In his address Mujib made specific charges against the martial law authorities which failed to transfer power to the elected representatives. At the end of his speech, he declared: ‘Build forts in each homestead. You must resist the Pakistani enemy with whatever you have in hand. … Remember, we have given a lot of blood, a lot more blood we shall give if need be, but we shall liberate the people of this country, Insha Allah’ [if God blessed]. … The struggle this time is the struggle for our emancipation; the struggle this time is the struggle for independence.’

Meanwhile, President Yahya Khan and other leaders from West Pakistan came to Dhaka on March 15 to start a dialogue with the Bangabandhu and his party.

The dialogue began on the following day and continued intermittently down to March 25 morning.

During the period, non-cooperation and hartals continued unremittingly in East Pakistan.

Students and leaders of various political parties had been declaring independence from March 2 and the spree continued. Against this backdrop, at mid-night of 25 March 1971, the Pakistan army launched its brutal crackdown in different areas of Dhaka city including the University of Dhaka killing students, teachers and innocent people in the name of operation searchlight.

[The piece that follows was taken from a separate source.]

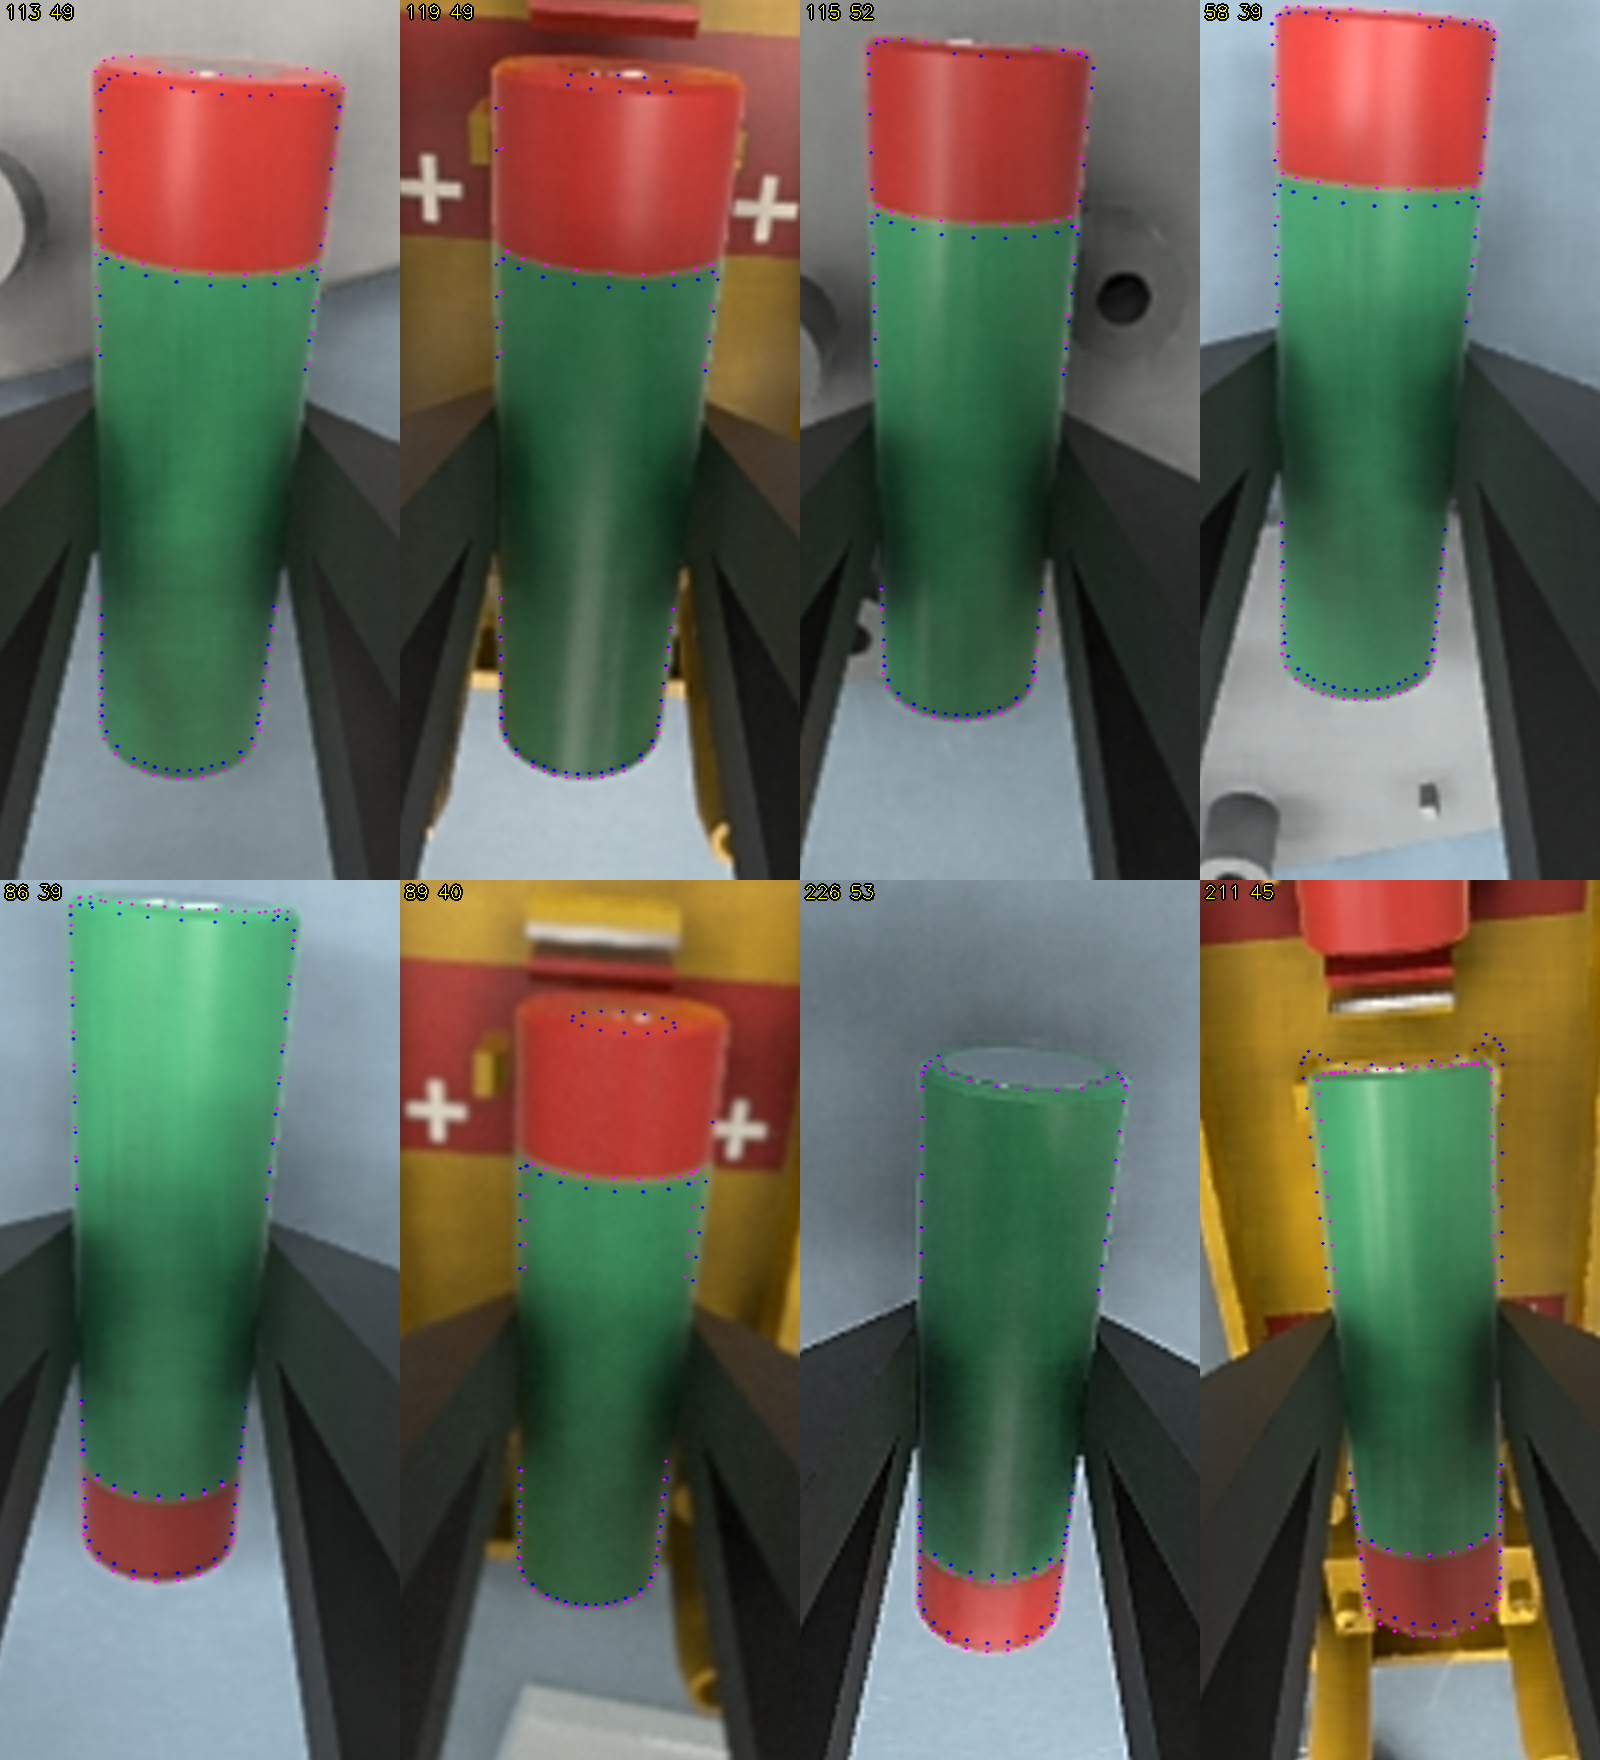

Thus a nine-month long genocidal killing was unleashed by the Pakistan occupation army.

Sheikh Mujib was arrested on the night of 25 March and was kept confined at Dhaka Cantonment until he was taken to West Pakistan for facing trial for ‘sedition’ and inciting insurrection.

Before his arrest Bangabandhu sent a wireless message to Chittagong over the ex-EPR transmitter for transmission declaring the Independence of Bangladesh.

A group of disgruntled army adventurers assassinated him on August 15 in 1975 along with most of his family members which is the blackest chapter of the nation’s history.

In October, 2017, the United Nations Educational, Scientific and Cultural Organization (UNESCO) recognised the historic 7th March Speech of Bangabandhu as part of the world’s documentary heritage.